Apparently the foregoing statute calls upon the court to make an order, judgment, or decree, controlling the disposition of this fund, upon the theory that the said $300 was paid to or received by an official as a bribe; under ordinary circumstances, money paid as a bribe to an official ought not to be returned either to the person paying or the person receiving the bribe. If it is not to be returned, automatically it finds its way to the Treasury of the United States, as disclosed in the statute first above quoted.

The trial of the conspiracy bearing the above number was conducted in this court from December 17, 1929, to December 26, 1929, and resulted in a verdict of acquittal as to the defendant Connoughton after the indictment had been dismissed as to the defendant Taylor. The defendants Liebowitz and Pogoda, as heretofore stated, had pleaded guilty prior to that trial, and the result, in a legal sense, therefore, is that Liebowitz and P'ogoda were adjudged guilty of having conspired with Connoughton and Taylor, while the latter two have been adjudged not to have been guilty of conspiring with the first two named, although but one conspiracy was involved.

Connoughton was in charge of the seizure room at the Army base in this District during the Spring of 1929, and the effort was made to establish that he had conspired with Liebowitz and Pogoda to enable them to remove whisky from the Army base, in consideration of the payment of $300.00. The evidence on the trial established that several prohibition agents were instrumental in promoting the alleged conspiracy, and encouraging both Liebowitz and Pogoda into believing that the whisky could so be procured, and Connoughton into believing that he could successfully accomplish the desired result.

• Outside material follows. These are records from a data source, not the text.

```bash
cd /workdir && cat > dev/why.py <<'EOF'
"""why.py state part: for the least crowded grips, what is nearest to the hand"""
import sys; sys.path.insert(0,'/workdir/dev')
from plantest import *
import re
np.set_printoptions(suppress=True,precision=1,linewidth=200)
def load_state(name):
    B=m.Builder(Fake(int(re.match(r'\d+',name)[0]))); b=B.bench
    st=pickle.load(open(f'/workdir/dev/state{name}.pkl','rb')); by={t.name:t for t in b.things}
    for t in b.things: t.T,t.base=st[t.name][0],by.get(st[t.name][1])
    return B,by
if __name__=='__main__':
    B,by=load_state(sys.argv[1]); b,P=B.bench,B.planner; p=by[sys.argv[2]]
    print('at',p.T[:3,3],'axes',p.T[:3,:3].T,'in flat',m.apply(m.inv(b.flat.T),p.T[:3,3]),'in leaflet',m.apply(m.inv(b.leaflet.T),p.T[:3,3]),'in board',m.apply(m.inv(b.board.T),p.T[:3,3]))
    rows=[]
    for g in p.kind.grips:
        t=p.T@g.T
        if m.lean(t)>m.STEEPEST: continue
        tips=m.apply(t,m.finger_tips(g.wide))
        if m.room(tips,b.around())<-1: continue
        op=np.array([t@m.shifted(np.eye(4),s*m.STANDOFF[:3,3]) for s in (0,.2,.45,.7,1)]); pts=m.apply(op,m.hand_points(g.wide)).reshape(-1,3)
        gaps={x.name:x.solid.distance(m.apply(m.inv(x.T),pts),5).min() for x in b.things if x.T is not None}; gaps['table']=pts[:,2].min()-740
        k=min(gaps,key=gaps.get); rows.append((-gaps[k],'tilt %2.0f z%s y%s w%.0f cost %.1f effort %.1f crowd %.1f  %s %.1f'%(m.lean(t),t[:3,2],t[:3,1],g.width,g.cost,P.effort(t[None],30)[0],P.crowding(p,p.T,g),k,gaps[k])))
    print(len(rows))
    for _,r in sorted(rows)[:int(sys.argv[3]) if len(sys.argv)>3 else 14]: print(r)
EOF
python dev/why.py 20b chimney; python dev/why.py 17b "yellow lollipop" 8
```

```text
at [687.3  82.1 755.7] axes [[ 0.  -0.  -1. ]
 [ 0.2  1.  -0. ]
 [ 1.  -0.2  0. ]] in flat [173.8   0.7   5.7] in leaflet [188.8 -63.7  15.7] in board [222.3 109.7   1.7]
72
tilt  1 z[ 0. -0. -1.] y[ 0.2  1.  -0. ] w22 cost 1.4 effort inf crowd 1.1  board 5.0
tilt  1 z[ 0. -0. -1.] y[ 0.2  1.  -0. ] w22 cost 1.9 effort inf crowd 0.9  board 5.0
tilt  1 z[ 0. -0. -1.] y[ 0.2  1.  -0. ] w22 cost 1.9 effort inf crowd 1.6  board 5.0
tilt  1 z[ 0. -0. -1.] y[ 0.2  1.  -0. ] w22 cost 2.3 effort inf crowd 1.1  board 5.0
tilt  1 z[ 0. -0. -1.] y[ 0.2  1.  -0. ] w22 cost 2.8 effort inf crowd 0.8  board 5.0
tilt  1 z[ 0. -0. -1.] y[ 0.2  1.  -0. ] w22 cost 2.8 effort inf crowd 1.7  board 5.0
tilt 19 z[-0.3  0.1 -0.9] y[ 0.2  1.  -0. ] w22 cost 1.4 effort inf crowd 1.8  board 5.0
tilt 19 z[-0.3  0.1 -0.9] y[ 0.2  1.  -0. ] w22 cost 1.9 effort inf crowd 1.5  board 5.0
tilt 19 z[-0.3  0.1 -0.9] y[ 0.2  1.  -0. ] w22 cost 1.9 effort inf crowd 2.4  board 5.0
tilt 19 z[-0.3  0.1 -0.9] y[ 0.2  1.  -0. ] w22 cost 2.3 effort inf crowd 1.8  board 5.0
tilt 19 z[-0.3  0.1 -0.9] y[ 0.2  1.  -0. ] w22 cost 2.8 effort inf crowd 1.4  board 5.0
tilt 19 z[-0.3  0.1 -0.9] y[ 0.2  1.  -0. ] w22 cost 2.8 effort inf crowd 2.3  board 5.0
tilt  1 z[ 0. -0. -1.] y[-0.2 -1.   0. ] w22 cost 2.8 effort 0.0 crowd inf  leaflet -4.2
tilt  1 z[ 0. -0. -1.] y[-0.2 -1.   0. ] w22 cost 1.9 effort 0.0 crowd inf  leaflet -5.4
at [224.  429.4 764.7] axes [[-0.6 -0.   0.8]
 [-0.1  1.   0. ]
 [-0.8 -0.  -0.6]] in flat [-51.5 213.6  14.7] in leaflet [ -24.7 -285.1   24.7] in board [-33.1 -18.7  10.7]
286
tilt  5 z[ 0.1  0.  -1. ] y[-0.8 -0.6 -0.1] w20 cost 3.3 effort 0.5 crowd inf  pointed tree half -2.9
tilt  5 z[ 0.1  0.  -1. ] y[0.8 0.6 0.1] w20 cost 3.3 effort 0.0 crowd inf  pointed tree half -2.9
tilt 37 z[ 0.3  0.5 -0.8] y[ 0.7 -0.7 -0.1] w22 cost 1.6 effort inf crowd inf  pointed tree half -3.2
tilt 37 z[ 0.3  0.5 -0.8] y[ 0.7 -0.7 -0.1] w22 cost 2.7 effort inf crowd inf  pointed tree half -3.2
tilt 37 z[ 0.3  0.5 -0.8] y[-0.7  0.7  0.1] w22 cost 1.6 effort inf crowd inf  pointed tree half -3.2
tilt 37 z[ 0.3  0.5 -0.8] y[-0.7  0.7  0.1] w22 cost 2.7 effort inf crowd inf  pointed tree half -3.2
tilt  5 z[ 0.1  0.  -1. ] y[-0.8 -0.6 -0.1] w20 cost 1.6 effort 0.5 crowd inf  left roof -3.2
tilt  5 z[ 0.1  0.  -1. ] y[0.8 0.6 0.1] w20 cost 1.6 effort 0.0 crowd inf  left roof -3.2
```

The evidence was thoroughly consistent with a purpose on the part of some of the prohibition agents to lay a trap for the custodian Connoughton, and to more or less beguile Liebowitz and Pogoda into entering upon the adventure which led to the arrest of June 29,1929.

Attention has been called to the case of United States v. Galbreath (D. C.) 8 F.(2d) 360, 361. In that ease, one Galbreath posed as an assistant to a prohibition agent, and, in that capacity, received $300 from • one who was illegally selling liquor. The money was given and accepted as a bribe, and $250 was taken from Galbreath immediately after the arrest of the giver and receiver of the bribe. The receiver of the bribe, Galbreath, thereupon filed a petition to recover the money, and the court quite properly denied the .petition, and said, in part: “It is of course unthinkable that a court of justice will assist in the recovery of property voluntarily surrendered under such circumstances.” Gal-breath was convicted of extortion, and it must be clear that his position was quite different from that occupied by the petitioner in this instance.

If in this case Prohibition Agent Friedman, having received the money or part of *239it, had later been arrested and the money taken from him by the arresting officer and used upon his trial as evidence, and he had been convicted of extortion, and then had sought to recover the money which he had accepted as a bribe, the case above cited would be squarely an authority upon which his petition would be denied.

The only other authority cited is the case of Clark v. United States, 102 U. S. 322, 26 L. Ed. 181, in which it appears that the Court of Claims denied to two persons who had bribed a United States government official in 1864 to pass through New Orleans a shipment of cotton by paying him $10,000, which later found its way into the United States Treasury, the right to recover the same from the United States.

The reasoning in that ease would be conclusive on this application, if the facts in that case showed any action on the part of a representative of the United States government corresponding to the initiative taken by the custodian or the prohibition agents in this ease, as a result of which Liebowitz and Pogoda were induced to enter into their negotiations which resulted in the conspiracy charge.

The granting of this application is not to be regarded as establishing a precedent in any other case. It is solely the facts herein involved and the belief that title 18, § 570, USCA, invites the exercise of discretion under appropriate circumstances, which lead to the conclusion now reached, that the petition be granted.